Камилла Анака, дипломированная медсестра, приподнимает крышку вышитой шелковой коробочки, разворачивает серебристую ткань, достает узкий лакированный ящичек. Извлекает на свет и раскрывает бумажный веер с ручкой из слоновой кости. На пергаменте, натянутом между планками, ротогравюра — Иисус с арийской внешностью, с белокурыми волосами а-ля «Брек герлз»
[33]и светло-голубыми глазами.— Это веер моей бабушки.
— Веер вашей бабушки?
Миссис Анака озадаченно поднимает глаза.
— Да, веер моей бабушки.
— Ваша бабушка была христианкой?
Миссис Анака кивает.
— Она из Нагасаки.
Все кивают в унисон, словно этим все объяснялось.
— Я тоже христианка, — добавляет миссис Анака.
— О? — Она что, ожидает награды?
— А вы христианка? — Миссис Анака — назойливая сучка.
— Нет.
— Иудейка? — предполагает миссис Флиман, дотрагиваясь до носа.
— Никто. Я — никто.
— Никто? — хором ахают дамы, расширив глаза.
— Никто. Миссис Накамура, а вы что принесли? Я отлично вижу: серый овальный камень. Миссис Накамура смотрит вниз, на камень, но прикасаться — не прикасается.
— Я находить… я нашла этот камень в ручье неподалеку от нашего загородного дома, на Кюсю
[34]. Он был такой же, как все прочие камни в ручье, только немного другой. Пролежит в ручье достаточно долго, станет совсем такой, как все. Поэтому я его вынимать.— О, — шепчет миссис Минато.
— А вы, — резко поворачивается ко мне миссис Анака, — что принесли вы?

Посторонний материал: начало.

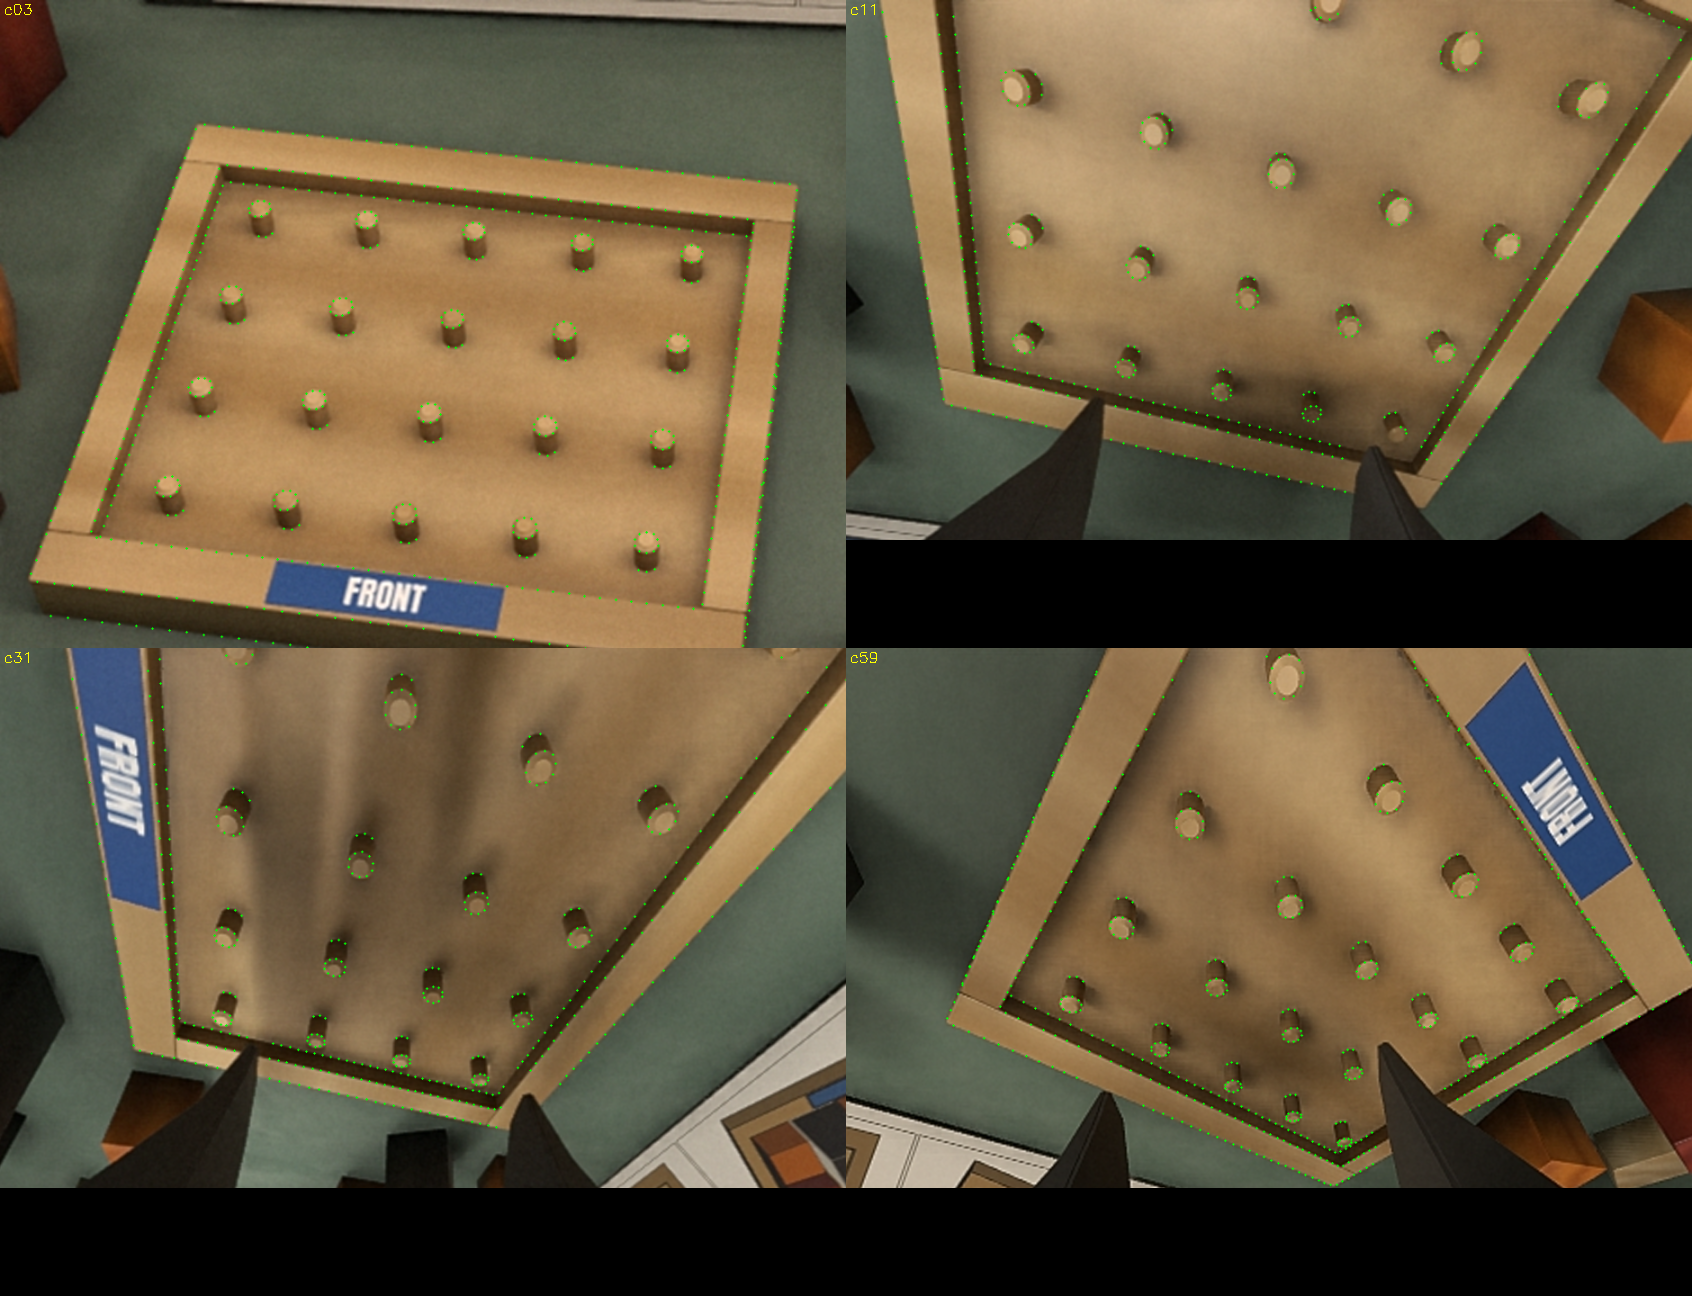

Я уже собираюсь отрезать: «Я — ваша учительница, ты, настырная корова, мне ничего не нужно приносить», — а вместо этого зачем-то лезу в рюкзак и достаю бумажник. Показываю им рябой моментальный снимок, купленный мною на блошином рынке в Эдмонтоне — портрет моложавой женщины с бледным лицом, огромными серыми глазами и в шляпе с вислыми полями.
— Это — моя покойная мама.
Остаток урока рассказываю им про милую, добрую маму, которой никогда не знала.
Ёсидаяма — весь из себя пижонский район Киото, не такой симпатичный, как восточные холмы, где живет миссис Накамура, но и не вульгарное нагромождение ресторанов, магазинов, общественных бань и оштукатуренных бунгало вокруг гостиницы «Клубничный коржик». Дома, что минуем мы с Бонни, поднимаясь по извилистой дороге вверх по склону, по большей части невысокие, современные, и никаких магазинов тут нет, если не считать «Роусона» (японский «Севнилевн»
[35]) у подножия холма.Бонни вырядилась в пух и прах — в невесть сколько слоев раздувающегося шелкового батика, не иначе. Точь-в-точь незастеленная кровать в «Рангун холидей инн».
— А что, это вечеринка из серии «сядем в кружок, поболтаем», или «шиза-танцульки», или как оно? — спрашиваю я, пока мы преодолеваем еще один крутой пролет каменной лестницы.
— Никаких наркотиков, ручаюсь. — Бонни ставит свой лоскутный ридикюль на тротуар и хватает ртом воздух. Надо бы ей бросить курить: гвоздичные сигареты до добра не доводят! — В Японии с наркотиками очень строго.
— И почему это меня в бюро путешествий не предупредили?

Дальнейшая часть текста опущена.